Dans son texte, M. Wakim reprend les arguments qu’il avait développés lors d’une conférence de presse jeudi dernier, affirmant notamment que M. Hariri est lié à une banque américaine, la «Republic National Bank of New York», dans laquelle il aurait, selon lui, ouvert un compte et pris des participations à hauteur de 20 pour cent. Or cette banque, note-t-il, posséderait des filiales en Israël et appartiendrait à M. Edmond Safra qui est de confession juive et détiendrait, assure-t-il, les nationalités américaine et israélienne, outre la libanaise.
D’autre part, le député indique que le Crédit national, une banque libanaise qui, selon lui, appartenait à M. Safra, et qui avait fermé ses portes durant un certain temps, a été remise en selle il y a peu, et placée sous la direction de M. Raja Salamé, frère du gouverneur de la Banque du Liban, Riad Salamé.
M. Wakim relève encore que le même Raja Salamé a été nommé directeur du bureau de représentation de la Republic National Bank of New York ouvert à Beyrouth en février dernier, et affirme que parmi ses objectifs, ce bureau «sert d’intermédiaire pour les emprunts en euro-obligations en échange de commissions que se partagent les membres d’un lobby local et étranger, au sein duquel se trouve M. Hariri».
«Cet office assure également d’autres crédits sur le marché international, en échange d’énormes commissions», affirme encore M. Wakim qui estime qu’à partir de là «on peut comprendre en partie la raison pour laquelle le projet des 2 milliards a été lancé et l’intention du chef du gouvernement de libeller en emprunts extérieurs jusqu’à 50 pour cent de la dette publique».

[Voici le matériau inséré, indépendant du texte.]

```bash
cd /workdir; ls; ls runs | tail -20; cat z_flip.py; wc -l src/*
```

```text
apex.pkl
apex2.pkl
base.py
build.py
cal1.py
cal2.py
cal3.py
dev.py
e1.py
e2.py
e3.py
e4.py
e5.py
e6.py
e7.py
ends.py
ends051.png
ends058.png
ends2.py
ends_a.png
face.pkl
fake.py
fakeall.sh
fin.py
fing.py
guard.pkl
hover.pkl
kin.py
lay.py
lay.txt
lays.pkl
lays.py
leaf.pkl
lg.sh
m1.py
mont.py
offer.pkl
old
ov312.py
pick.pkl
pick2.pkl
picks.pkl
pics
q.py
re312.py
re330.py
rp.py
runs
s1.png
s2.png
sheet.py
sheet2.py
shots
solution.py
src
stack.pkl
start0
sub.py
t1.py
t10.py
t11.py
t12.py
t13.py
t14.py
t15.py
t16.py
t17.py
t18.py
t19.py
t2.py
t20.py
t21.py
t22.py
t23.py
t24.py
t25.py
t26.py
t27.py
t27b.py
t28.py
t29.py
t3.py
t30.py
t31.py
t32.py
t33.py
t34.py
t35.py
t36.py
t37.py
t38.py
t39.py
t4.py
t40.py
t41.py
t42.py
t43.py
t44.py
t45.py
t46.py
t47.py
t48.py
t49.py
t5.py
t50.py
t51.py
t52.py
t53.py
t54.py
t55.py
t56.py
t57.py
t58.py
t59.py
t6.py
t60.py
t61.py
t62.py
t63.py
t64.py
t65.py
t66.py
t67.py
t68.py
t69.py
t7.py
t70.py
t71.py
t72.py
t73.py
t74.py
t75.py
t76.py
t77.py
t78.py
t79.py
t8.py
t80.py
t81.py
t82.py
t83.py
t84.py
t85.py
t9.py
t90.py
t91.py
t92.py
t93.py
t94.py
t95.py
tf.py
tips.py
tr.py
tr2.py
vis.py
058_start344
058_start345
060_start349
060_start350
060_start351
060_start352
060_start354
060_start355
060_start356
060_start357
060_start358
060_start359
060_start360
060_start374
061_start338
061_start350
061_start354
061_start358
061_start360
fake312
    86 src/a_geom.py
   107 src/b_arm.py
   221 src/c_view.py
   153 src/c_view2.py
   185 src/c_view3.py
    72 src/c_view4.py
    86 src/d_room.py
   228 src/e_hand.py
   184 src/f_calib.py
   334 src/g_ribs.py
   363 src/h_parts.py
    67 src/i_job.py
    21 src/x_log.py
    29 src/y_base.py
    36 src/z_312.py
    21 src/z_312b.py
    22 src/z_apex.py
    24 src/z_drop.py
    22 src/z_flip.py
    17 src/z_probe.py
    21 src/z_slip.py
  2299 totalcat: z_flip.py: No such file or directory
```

Enfin, le député assure que ce bureau a également pour mission de «financer la privatisation globale de tous les services publics stratégiques du pays et à laquelle pousse M. Hariri».
Selon M. Wakim, «tous ces faits éclairent davantage la réalité et les objectifs de la politique du premier ministre, notamment en matières financière, monétaire et économique, depuis son accession au pouvoir». Il affirme que «la dette publique a crû en cinq ans de plus de 1000 pour cent» et qu’elle se situe actuellement «à près de 150 pour cent du Produit intérieur brut», et soutient que le gouvernement «persiste dans sa politique de gaspillage et de dépenses inutiles dans le but de provoquer la banqueroute de l’Etat et d’hypothéquer ses ressources au bénéfice du capital étranger» et qu’il procède à «une destruction consciente et délibérée des secteurs productifs».
En conclusion, M. Wakim interpelle le chef du gouvernement en lui enjoignant de répondre aux interrogations suivantes:
— «A-t-il oui ou non, lui qui affirme toujours qu’il s’évertue à attirer vers le pays les avoirs libanais de l’extérieur, ouvert un compte de 100 millions de dollars dans cette banque (la «Republic National») d’orientation judéo-israélo-étrangère?»
— «Les liens entre la participation du premier ministre à cette banque, l’ouverture d’un bureau de représentation pour cet établissement à Beyrouth et la remise en selle du Crédit national ne paraissent-ils pas clairs?»
— «Le fait que le propre frère du gouverneur de la Banque centrale soit le directeur du bureau de représentation et du Crédit national est-il l’effet du hasard et quel rôle joue le chef du gouvernement dans tout cela?»
— «La prise de participation de M. Hariri dans une banque qui possède d’autres établissements en Israël et l’ouverture à Beyrouth d’un bureau de cette banque ne constituent-t-elles pas une violation claire de la loi sur le boycottage?»